L'Autorité de la Concurrence s'intéresse au marché des télécommunications de façon globale, mais en utilisant à chaque fois des prérogatives particulières, ce qui peut participer à une forme de complexité Nous disposons d'outils pour appréhender certains sujets tandis que d'autres phénomènes nécessitent davantage des actions de long terme, des régulations sectorielles, voire des modifications législatives. Je vais vous donner une illustration de la manière dont nous voyons le marché aujourd'hui et exposer ce que nous pouvons faire pour agir sur les problématiques que vous avez relevées.

Le dernier document de synthèse de l'ARCEP que vous avez pu consulter met en évidence quelques constantes. Premièrement, les services de télécommunications sont de plus en plus stratégiques pour les entreprises, quelle que soit leur taille. Sur certains types de prestations, plusieurs offres se révèlent intéressantes en termes de qualité et de prix. Cependant, certaines parties de la demande sont moins favorablement pourvues, et c'est le point que vous avez souligné. Par ailleurs, nous abordons des sujets stratégiques aussi bien en termes d'équilibre financier que de nécessités opérationnelles pour les entreprises. Ces éléments font de ce marché un marché très important, notamment du point de vue des développements technologiques, aussi en termes de déploiement de nouveaux services de téléphonie que d'accompagnement des nouvelles technologies.

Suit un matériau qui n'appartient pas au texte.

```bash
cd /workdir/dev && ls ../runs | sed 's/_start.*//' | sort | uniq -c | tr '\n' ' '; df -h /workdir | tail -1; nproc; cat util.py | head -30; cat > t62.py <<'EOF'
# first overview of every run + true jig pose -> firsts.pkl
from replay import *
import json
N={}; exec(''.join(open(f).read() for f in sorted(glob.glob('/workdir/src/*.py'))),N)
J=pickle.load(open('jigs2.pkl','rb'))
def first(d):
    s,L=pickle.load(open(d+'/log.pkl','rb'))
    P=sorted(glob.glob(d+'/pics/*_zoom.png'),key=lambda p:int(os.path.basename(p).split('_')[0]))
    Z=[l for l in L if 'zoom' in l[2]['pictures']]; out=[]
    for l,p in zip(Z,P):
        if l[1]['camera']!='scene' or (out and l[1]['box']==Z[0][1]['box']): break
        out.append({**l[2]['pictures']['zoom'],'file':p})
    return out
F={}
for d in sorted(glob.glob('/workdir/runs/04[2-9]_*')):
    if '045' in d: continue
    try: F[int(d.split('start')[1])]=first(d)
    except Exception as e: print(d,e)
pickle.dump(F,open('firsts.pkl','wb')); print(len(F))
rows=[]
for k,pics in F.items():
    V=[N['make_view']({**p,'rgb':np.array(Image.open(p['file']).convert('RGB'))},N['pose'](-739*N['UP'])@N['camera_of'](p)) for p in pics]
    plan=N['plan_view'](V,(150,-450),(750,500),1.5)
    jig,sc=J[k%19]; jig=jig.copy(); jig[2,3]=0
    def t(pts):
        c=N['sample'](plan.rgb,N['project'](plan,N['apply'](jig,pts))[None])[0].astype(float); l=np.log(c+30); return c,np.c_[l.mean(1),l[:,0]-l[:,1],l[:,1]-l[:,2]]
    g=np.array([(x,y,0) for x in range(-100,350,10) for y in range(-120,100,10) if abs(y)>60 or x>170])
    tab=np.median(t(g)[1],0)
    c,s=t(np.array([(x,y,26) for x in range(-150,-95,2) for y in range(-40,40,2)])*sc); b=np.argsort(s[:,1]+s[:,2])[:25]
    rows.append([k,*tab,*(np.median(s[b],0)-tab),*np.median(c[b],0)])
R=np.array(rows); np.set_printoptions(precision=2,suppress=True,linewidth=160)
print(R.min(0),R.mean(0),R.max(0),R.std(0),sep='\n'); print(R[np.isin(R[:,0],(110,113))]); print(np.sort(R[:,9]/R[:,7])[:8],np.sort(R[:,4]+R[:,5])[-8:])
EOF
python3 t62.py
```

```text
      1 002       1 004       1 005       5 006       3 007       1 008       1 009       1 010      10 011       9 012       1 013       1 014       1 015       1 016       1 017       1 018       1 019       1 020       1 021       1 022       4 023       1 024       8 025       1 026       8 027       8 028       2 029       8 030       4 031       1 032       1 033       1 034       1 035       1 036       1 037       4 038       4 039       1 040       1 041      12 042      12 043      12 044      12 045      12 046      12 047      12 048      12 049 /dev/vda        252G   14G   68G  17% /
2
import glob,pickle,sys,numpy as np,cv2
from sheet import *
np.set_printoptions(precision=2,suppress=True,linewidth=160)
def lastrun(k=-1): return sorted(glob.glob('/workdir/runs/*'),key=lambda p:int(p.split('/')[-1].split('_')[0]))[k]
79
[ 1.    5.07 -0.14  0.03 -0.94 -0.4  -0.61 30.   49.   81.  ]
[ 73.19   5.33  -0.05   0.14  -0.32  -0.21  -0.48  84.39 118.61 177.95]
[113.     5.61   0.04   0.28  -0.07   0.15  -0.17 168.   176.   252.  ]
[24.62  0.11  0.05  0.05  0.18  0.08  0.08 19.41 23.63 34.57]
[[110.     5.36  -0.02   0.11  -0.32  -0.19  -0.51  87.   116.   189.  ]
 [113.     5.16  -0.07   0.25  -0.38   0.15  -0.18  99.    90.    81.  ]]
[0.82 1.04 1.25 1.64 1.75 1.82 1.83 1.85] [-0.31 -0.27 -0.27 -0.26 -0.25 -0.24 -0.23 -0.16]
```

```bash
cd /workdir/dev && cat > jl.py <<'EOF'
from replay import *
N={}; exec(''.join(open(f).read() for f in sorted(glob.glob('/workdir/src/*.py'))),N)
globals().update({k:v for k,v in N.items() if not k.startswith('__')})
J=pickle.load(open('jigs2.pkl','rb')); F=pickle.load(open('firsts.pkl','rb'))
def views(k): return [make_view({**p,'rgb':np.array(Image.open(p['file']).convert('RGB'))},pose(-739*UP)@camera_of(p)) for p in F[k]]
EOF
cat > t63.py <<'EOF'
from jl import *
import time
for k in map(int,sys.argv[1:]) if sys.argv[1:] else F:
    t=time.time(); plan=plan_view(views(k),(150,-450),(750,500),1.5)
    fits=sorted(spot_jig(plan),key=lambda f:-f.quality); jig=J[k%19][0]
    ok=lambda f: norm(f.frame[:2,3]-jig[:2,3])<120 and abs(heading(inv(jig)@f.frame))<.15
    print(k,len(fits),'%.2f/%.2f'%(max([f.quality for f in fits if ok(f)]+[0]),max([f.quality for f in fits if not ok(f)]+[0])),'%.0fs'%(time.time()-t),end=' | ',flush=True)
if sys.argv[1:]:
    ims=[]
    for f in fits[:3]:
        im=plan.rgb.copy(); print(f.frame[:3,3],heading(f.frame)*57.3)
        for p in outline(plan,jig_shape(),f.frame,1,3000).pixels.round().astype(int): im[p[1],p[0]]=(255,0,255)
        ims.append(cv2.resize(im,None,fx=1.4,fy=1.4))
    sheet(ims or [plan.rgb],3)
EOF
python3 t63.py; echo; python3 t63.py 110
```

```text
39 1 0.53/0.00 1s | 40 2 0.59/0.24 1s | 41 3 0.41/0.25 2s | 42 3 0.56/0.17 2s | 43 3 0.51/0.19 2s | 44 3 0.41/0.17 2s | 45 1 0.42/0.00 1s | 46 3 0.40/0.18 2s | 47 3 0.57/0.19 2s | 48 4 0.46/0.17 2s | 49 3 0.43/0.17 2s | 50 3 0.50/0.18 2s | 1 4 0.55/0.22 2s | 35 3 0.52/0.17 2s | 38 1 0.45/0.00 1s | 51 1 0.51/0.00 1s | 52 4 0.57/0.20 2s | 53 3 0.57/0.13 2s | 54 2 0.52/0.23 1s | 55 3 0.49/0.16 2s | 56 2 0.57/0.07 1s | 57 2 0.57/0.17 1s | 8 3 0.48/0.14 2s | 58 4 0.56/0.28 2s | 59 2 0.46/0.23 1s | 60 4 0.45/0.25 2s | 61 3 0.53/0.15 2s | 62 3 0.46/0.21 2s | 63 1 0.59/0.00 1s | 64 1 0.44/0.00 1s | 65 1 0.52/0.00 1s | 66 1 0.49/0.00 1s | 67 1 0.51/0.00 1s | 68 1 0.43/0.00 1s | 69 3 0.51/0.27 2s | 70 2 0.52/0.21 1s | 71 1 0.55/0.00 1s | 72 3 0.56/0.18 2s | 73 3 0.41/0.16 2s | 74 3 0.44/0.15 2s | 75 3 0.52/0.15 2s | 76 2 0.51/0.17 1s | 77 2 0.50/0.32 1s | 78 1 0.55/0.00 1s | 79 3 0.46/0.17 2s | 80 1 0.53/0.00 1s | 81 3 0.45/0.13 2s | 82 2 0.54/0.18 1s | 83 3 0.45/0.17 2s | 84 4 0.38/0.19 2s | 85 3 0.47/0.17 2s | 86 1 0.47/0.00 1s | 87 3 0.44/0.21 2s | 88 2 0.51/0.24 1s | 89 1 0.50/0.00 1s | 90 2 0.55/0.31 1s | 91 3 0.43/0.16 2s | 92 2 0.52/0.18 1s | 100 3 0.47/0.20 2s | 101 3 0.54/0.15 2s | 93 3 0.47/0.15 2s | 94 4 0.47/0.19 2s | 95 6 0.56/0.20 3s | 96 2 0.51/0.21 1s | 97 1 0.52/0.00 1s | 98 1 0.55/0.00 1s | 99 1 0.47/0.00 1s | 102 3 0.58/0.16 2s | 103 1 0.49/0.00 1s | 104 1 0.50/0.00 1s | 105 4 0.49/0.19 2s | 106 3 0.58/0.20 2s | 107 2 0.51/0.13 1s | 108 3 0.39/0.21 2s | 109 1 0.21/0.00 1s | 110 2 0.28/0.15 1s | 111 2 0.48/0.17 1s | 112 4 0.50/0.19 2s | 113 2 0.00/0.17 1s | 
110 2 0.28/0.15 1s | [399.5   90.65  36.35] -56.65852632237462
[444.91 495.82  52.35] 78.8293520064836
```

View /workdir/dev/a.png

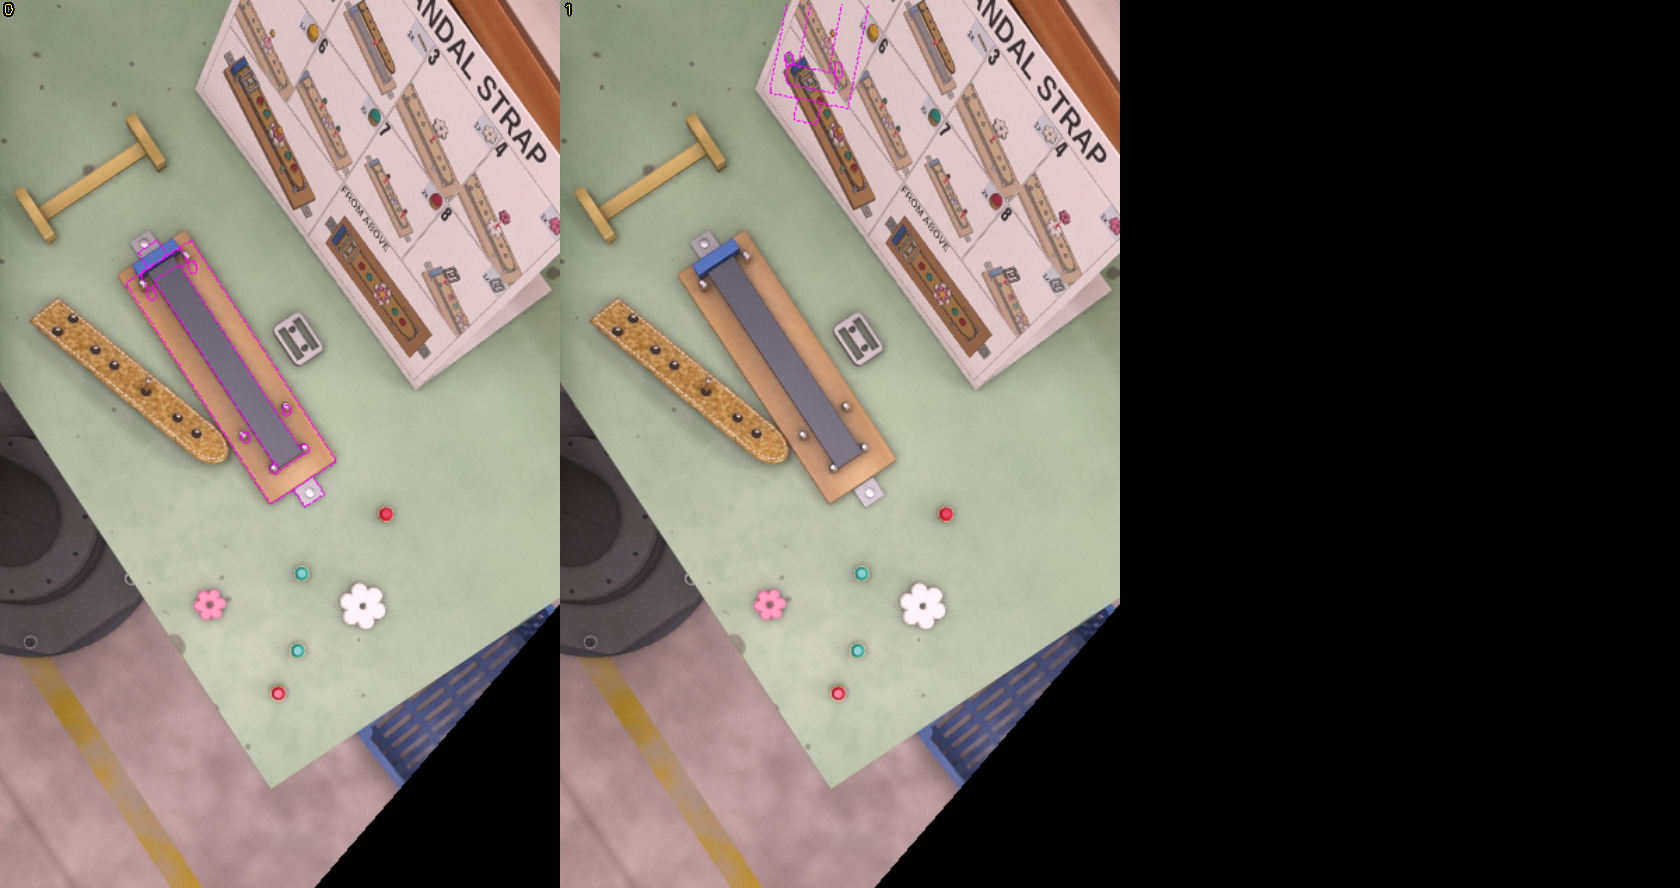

Un sujet est souligné comme potentiellement insatisfaisant : celui de l'accès des entreprises, notamment des PME, à la fibre. Les grandes entreprises ont à leur disposition un certain nombre de services marqués par une forme de concurrence, même si nous pourrions souhaiter que des acteurs supplémentaires fassent leur entrée sur le marché. En revanche, l'accès des TPE et PME au marché de la fibre apparaît problématique. Il nous paraît important de garantir l'accès de ces entreprises à des offres de bonne qualité technique et à un prix acceptable. Or, les TPE et PME seraient peu équipées en raison d'une offre insuffisante et d'une dynamique concurrentielle restant à améliorer. Il y a donc là une nécessaire amélioration afin de permettre à ces entreprises d'accéder à une offre de qualité à un prix acceptable : c'est le constat dressé par l'ARCEP dans le cadre de la consultation publique réalisée sur ce point, que nous avions fait nous-mêmes lorsque nous nous étions saisis de l'analyse de marché de l'ARCEP.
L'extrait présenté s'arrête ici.